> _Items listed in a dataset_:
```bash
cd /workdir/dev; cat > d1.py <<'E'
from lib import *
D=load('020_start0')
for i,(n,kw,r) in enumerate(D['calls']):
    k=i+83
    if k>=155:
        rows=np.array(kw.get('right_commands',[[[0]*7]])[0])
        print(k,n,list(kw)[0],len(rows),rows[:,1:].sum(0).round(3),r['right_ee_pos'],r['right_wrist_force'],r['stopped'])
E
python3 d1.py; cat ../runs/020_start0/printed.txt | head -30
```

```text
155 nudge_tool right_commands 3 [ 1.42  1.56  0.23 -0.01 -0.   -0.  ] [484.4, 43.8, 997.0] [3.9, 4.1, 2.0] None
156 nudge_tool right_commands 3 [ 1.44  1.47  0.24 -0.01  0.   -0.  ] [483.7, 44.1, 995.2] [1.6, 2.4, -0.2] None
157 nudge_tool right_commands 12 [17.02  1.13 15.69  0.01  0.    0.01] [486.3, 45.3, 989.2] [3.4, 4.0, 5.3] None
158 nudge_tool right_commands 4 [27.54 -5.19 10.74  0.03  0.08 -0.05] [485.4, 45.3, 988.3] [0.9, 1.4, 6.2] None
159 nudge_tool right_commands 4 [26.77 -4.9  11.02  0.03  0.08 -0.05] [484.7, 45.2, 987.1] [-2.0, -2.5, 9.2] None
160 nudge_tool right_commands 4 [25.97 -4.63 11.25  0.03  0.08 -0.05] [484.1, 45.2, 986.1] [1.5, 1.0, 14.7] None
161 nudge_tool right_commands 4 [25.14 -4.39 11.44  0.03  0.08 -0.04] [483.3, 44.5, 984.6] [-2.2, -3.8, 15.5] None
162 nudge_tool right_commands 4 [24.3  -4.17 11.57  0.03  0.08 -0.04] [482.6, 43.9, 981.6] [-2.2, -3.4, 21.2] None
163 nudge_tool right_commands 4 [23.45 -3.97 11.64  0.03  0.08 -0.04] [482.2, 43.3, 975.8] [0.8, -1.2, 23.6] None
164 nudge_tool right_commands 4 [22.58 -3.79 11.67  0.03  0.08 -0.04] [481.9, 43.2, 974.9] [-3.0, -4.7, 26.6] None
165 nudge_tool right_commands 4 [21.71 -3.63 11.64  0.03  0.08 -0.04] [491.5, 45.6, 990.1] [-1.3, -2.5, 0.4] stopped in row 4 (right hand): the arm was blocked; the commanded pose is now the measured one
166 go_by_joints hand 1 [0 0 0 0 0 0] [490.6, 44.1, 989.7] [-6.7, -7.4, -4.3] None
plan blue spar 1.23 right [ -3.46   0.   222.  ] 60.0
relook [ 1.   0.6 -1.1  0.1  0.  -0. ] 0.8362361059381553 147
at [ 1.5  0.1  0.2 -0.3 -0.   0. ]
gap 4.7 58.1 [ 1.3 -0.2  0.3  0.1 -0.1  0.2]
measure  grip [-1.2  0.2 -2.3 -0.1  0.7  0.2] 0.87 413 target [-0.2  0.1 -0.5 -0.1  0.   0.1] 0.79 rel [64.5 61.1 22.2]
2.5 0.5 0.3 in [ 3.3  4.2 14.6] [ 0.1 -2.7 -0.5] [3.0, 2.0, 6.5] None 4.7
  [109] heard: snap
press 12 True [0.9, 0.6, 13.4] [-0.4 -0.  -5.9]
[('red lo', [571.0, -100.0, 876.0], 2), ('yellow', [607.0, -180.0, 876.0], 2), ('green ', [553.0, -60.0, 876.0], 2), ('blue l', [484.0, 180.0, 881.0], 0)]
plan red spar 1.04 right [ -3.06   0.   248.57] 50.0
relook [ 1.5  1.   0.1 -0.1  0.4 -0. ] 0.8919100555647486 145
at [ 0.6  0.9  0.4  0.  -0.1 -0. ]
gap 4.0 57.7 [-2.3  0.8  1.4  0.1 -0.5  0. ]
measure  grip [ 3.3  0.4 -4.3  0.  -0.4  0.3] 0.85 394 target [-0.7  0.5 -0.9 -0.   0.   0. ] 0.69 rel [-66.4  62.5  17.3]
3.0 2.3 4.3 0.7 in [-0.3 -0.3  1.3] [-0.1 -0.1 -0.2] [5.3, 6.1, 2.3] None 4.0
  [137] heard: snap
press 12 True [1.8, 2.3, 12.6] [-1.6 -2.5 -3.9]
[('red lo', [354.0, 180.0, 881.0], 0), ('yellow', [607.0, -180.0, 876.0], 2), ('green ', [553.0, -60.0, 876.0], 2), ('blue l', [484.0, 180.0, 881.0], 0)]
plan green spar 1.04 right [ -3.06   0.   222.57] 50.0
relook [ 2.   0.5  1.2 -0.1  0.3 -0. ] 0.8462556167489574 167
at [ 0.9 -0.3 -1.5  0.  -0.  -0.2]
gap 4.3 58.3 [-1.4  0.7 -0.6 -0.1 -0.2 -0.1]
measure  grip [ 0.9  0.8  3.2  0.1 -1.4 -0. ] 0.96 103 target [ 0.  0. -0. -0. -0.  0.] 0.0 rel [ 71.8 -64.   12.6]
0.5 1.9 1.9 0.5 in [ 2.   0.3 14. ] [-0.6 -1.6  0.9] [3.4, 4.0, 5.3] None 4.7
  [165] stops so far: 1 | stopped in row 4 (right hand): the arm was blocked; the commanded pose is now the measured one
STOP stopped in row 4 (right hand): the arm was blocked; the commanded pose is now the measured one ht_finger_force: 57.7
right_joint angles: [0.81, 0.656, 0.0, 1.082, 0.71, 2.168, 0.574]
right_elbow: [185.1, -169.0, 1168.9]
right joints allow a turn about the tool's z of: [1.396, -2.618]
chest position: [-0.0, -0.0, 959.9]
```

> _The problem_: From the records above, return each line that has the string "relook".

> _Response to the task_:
relook [ 1.   0.6 -1.1  0.1  0.  -0. ] 0.8362361059381553 147
relook [ 1.5  1.   0.1 -0.1  0.4 -0. ] 0.8919100555647486 145
relook [ 2.   0.5  1.2 -0.1  0.3 -0. ] 0.8462556167489574 167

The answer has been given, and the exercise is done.